OVV onderzoekt olielek Botlek, zwanen kunnen opvang nog niet verlaten
De zwanen die door het olielek in het Rotterdamse havengebied zijn besmeurd met stookolie, kunnen de noodopvang voorlopig niet verlaten. Eerder meldde Rijkswaterstaat nog dat de eerste dertig zwanen morgen worden vrijgelaten, maar uit een laatste controle is uit de bloedwaarden van een groep zwanen gebleken dat ze nog niet voldoende zijn aangesterkt.
De speciale opvang werd door Rijkswaterstaat in gebruik genomen, nadat een Noorse olietanker op zaterdag 23 juni op een steiger was gebotst. Naar schatting zijn ongeveer 900 zwanen in het Botlekgebied door de olie besmeurd.

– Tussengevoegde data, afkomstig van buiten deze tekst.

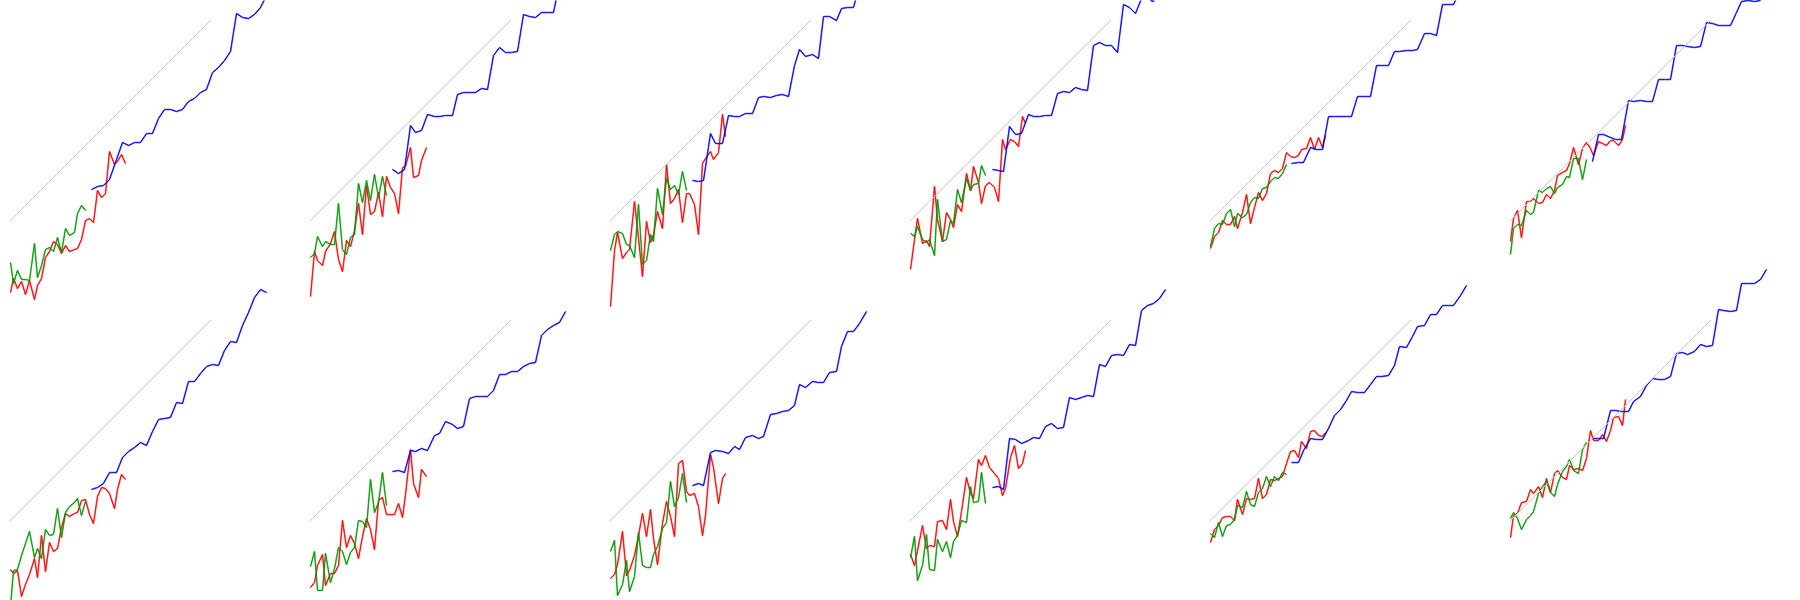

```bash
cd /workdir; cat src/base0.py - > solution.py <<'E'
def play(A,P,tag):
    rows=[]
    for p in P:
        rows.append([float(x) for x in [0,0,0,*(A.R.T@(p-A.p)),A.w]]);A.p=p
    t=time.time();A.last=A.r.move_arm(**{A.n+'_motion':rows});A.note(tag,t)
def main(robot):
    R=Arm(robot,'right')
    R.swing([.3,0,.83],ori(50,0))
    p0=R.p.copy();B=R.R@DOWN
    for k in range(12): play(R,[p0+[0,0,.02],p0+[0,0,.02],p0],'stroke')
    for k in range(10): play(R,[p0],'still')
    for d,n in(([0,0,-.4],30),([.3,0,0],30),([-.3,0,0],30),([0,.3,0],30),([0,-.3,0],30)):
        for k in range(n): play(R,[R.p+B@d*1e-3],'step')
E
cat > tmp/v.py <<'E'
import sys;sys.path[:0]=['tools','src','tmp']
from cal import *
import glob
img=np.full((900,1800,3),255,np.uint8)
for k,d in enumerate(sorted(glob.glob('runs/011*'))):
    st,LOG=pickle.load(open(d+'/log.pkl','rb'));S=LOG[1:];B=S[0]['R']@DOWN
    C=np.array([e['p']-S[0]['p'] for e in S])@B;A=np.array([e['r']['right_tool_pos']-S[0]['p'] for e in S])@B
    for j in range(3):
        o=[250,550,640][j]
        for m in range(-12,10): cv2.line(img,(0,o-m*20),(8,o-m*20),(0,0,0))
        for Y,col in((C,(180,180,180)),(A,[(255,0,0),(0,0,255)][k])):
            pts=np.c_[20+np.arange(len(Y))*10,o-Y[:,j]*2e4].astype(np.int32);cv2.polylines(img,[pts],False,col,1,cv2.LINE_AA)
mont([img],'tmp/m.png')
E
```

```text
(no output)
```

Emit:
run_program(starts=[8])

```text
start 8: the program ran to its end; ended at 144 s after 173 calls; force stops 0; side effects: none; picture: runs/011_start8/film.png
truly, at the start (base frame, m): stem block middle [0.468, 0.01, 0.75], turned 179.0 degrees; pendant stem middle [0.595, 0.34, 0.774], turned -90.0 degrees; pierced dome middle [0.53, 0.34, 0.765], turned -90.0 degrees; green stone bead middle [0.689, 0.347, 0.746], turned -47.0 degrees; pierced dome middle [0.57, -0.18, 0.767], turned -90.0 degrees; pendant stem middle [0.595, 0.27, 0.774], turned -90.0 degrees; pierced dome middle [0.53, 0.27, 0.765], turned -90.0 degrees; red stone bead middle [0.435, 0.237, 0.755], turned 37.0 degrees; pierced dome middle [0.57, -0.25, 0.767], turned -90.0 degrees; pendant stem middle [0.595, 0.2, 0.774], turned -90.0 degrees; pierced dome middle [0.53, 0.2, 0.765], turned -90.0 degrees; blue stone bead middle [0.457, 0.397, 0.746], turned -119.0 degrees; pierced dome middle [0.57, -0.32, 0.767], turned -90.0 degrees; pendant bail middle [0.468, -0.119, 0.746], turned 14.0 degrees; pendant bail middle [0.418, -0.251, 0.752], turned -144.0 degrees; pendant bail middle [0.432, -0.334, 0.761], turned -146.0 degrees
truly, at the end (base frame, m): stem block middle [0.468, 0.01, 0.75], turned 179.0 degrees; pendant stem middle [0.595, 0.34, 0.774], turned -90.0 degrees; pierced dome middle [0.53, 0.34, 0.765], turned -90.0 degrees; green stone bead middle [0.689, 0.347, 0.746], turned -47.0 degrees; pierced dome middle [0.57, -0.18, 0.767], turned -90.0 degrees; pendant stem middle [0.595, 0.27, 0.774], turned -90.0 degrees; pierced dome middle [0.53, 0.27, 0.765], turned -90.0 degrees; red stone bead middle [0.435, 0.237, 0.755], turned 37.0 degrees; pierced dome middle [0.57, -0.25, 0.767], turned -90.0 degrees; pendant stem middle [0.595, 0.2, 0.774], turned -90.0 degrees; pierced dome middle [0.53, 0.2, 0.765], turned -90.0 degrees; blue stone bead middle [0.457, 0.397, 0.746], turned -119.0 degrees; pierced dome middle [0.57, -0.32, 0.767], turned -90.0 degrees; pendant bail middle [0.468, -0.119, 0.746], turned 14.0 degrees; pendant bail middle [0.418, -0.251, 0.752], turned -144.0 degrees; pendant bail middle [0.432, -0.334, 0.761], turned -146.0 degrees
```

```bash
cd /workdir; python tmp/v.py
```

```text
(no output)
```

Tot nu toe zijn 400 zwanen naar opvangplekken gebracht.
De zwanen worden niet vrijgelaten in het havengebied, maar in de Hoeksche Waard, zo'n 30 kilometer van de opvang in Hoek van Holland. Voordat de dieren worden vrijgelaten, moet eerst hun vetlaag herstellen.
Onderzoek OVV
De Onderzoeksraad voor Veiligheid (OVV) is een onderzoek gestart naar de aanvaring. Door het olielek van zeeschip Bow Jubail ontstond veel schade aan het milieu en voor dieren. Zo'n 200 ton stookolie kwam in het water terecht.
De raad gaat zowel de oorzaak van de aanvaring als de beheersing van de milieuschade onderzoeken. De organisatie is vanwege de omvang van het incident op basis van internationale afspraken verplicht onderzoek te doen naar de oorzaak. Het zal naar verwachting een jaar duren voordat het eindrapport kan worden gepubliceerd.
Het Havenbedrijf Rotterdam heeft de Noorse rederij Odfjell zondag aansprakelijk gesteld.